Für einen gerechteren Zugang zu medizinischer Versorgung kann vor allem die Tele-Medizin beitragen. Seit der Deutsche Ärztetag 2018 das Fernbehandlungsverbot lockerte, können Online- und Videosprechstunden jetzt grundsätzlich auch dann durchgeführt werden, wenn es zuvor keinen persönlichen Kontakt zwischen Arzt und Patient gab. Das erleichtert es vor allem Menschen in ländlichen Gebieten, ärztliche Versorgung unkompliziert und ohne lange Anfahrtswege in Anspruch zu nehmen.

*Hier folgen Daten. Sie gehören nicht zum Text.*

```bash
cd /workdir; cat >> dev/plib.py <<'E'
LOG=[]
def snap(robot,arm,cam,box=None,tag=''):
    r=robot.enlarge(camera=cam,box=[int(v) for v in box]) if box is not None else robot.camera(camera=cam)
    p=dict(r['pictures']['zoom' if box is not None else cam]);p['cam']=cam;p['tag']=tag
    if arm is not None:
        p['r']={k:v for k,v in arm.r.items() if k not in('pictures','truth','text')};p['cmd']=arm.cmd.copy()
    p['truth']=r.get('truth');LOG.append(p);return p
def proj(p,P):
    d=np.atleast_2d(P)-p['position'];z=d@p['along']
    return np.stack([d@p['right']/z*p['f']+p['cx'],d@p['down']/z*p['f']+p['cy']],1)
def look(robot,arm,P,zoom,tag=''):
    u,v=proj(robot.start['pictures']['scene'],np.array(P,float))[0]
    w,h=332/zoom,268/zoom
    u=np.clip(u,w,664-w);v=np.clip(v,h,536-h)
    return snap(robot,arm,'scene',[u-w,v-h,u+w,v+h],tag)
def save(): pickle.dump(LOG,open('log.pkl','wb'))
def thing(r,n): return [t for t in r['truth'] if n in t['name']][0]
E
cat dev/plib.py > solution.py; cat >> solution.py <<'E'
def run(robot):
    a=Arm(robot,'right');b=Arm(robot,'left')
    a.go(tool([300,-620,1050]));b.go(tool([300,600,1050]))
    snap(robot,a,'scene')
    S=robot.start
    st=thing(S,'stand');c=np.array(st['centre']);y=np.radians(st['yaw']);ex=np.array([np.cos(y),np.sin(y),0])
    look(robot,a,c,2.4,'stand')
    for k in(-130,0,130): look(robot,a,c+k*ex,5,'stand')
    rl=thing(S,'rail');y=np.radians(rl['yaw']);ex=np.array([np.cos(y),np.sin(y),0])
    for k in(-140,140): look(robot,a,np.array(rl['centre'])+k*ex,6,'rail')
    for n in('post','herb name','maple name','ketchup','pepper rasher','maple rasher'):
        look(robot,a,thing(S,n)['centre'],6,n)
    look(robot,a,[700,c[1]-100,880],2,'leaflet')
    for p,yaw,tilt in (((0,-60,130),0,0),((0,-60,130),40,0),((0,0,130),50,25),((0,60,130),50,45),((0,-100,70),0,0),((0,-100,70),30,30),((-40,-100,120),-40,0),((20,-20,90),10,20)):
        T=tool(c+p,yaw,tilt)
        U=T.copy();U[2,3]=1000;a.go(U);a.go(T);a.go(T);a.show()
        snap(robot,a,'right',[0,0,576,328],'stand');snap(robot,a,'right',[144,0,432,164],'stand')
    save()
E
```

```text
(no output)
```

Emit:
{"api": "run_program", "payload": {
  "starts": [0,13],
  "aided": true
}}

Im Gesundheitsministerium glaubt man, wichtige Weichen für die Vorteile der Digitalisierung gestellt zu haben und nennt in diesem Zusammenhang unter anderem den Zugang zu digitalen Gesundheitsanwendungen („App auf Rezept“), die bereits erwähnte Telemedizin oder die Einführung der elektronischen Patientenakte (ePA). Letztere wurde zum 1. Januar 2021 eingeführt und soll nach einer Testphase in vollem Umfang zur Verfügung stehen.

Die Initiatoren versprechen sich davon Verbesserungen in der Patientenversorgung und auch eine Art „Demokratisierung“ des bestehenden Systems. Denn zum einen ermöglicht es die ePA, Daten wie Medikationspläne oder Notfallinformationen zu speichern und den jeweiligen Arzt unverzüglich darüber zu informieren. Und: „Patientinnen und Patienten können ihre Daten künftig auch außerhalb der Arztpraxis eigenständig einsehen, zum Beispiel übers Smartphone. Sie sind damit über Diagnose und Therapie viel genauer und umfassender informiert und können besser als bisher über ihre Gesundheit mitentscheiden“, verlautet es aus dem Gesundheitsministerium.

Experten: Deutschland hinkt international noch hinterher

Wie geht es nun weiter? Während die Bürgerinnen und Bürger Deutschland in puncto Digitalisierung des Gesundheitswesens bereits recht gut aufgestellt sehen (so äußerten sich in einer Umfrage 61 Prozent der Befragten), kritisieren Fachleute, dass es hierzulande zu langsam geht: „Viele Chancen digitaler Technologien werden in Deutschland noch nicht genutzt, während in anderen europäischen Ländern Telemonitoring, Video-Sprechstunden und elektronische Patientenakten längst Standard sind“, meinen zum Beispiel die PwC-Experten. Bei der Digitalisierung des Gesundheitswesens hat Deutschland im internationalen Vergleich hat Deutschland also noch einiges an Aufholbedarf.